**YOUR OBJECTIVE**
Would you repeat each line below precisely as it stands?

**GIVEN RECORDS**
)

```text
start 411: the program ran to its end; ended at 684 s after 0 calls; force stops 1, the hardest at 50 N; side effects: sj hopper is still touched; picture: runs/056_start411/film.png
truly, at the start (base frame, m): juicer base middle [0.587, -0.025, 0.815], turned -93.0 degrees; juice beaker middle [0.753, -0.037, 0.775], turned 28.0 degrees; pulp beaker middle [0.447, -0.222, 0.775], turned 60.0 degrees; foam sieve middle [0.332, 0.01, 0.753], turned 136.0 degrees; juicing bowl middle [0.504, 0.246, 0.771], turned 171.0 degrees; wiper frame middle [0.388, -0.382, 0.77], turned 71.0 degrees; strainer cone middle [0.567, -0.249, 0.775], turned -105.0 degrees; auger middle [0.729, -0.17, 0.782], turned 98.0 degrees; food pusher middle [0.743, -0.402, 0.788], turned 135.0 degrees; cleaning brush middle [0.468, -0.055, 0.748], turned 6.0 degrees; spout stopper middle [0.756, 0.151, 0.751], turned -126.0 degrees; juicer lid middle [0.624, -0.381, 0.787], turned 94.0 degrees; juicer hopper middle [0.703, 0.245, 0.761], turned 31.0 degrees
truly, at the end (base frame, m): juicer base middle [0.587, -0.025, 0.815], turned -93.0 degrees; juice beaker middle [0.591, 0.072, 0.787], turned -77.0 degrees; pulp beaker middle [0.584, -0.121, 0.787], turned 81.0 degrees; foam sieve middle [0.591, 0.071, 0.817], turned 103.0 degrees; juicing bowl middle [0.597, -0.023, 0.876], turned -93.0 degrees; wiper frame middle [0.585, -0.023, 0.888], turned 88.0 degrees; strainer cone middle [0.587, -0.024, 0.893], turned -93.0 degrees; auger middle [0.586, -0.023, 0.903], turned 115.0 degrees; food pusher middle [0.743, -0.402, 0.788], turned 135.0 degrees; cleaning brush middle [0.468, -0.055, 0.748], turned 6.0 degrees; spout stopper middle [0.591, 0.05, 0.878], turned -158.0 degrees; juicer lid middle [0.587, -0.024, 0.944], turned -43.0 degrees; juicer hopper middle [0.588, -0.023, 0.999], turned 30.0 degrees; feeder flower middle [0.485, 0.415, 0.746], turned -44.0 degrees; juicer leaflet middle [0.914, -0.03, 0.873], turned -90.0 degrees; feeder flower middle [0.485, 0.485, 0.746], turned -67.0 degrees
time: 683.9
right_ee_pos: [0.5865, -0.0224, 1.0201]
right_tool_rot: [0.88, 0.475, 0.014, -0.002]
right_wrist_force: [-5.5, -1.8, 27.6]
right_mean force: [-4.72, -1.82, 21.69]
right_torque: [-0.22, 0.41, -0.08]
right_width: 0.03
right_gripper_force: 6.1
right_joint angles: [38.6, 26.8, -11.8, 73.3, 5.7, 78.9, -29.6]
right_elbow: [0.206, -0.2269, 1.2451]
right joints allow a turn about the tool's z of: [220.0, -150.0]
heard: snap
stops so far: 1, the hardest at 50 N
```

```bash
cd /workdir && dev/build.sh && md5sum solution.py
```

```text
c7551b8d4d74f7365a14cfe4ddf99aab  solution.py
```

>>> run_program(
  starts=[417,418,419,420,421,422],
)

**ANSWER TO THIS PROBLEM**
)

```text
start 411: the program ran to its end; ended at 684 s after 0 calls; force stops 1, the hardest at 50 N; side effects: sj hopper is still touched; picture: runs/056_start411/film.png
truly, at the start (base frame, m): juicer base middle [0.587, -0.025, 0.815], turned -93.0 degrees; juice beaker middle [0.753, -0.037, 0.775], turned 28.0 degrees; pulp beaker middle [0.447, -0.222, 0.775], turned 60.0 degrees; foam sieve middle [0.332, 0.01, 0.753], turned 136.0 degrees; juicing bowl middle [0.504, 0.246, 0.771], turned 171.0 degrees; wiper frame middle [0.388, -0.382, 0.77], turned 71.0 degrees; strainer cone middle [0.567, -0.249, 0.775], turned -105.0 degrees; auger middle [0.729, -0.17, 0.782], turned 98.0 degrees; food pusher middle [0.743, -0.402, 0.788], turned 135.0 degrees; cleaning brush middle [0.468, -0.055, 0.748], turned 6.0 degrees; spout stopper middle [0.756, 0.151, 0.751], turned -126.0 degrees; juicer lid middle [0.624, -0.381, 0.787], turned 94.0 degrees; juicer hopper middle [0.703, 0.245, 0.761], turned 31.0 degrees
truly, at the end (base frame, m): juicer base middle [0.587, -0.025, 0.815], turned -93.0 degrees; juice beaker middle [0.591, 0.072, 0.787], turned -77.0 degrees; pulp beaker middle [0.584, -0.121, 0.787], turned 81.0 degrees; foam sieve middle [0.591, 0.071, 0.817], turned 103.0 degrees; juicing bowl middle [0.597, -0.023, 0.876], turned -93.0 degrees; wiper frame middle [0.585, -0.023, 0.888], turned 88.0 degrees; strainer cone middle [0.587, -0.024, 0.893], turned -93.0 degrees; auger middle [0.586, -0.023, 0.903], turned 115.0 degrees; food pusher middle [0.743, -0.402, 0.788], turned 135.0 degrees; cleaning brush middle [0.468, -0.055, 0.748], turned 6.0 degrees; spout stopper middle [0.591, 0.05, 0.878], turned -158.0 degrees; juicer lid middle [0.587, -0.024, 0.944], turned -43.0 degrees; juicer hopper middle [0.588, -0.023, 0.999], turned 30.0 degrees; feeder flower middle [0.485, 0.415, 0.746], turned -44.0 degrees; juicer leaflet middle [0.914, -0.03, 0.873], turned -90.0 degrees; feeder flower middle [0.485, 0.485, 0.746], turned -67.0 degrees
time: 683.9
right_ee_pos: [0.5865, -0.0224, 1.0201]
right_tool_rot: [0.88, 0.475, 0.014, -0.002]
right_wrist_force: [-5.5, -1.8, 27.6]
right_mean force: [-4.72, -1.82, 21.69]
right_torque: [-0.22, 0.41, -0.08]
right_width: 0.03
right_gripper_force: 6.1
right_joint angles: [38.6, 26.8, -11.8, 73.3, 5.7, 78.9, -29.6]
right_elbow: [0.206, -0.2269, 1.2451]
right joints allow a turn about the tool's z of: [220.0, -150.0]
heard: snap
stops so far: 1, the hardest at 50 N
```

```bash
cd /workdir && dev/build.sh && md5sum solution.py
```

```text
c7551b8d4d74f7365a14cfe4ddf99aab  solution.py
```

>>> run_program(
  starts=[417,418,419,420,421,422],
)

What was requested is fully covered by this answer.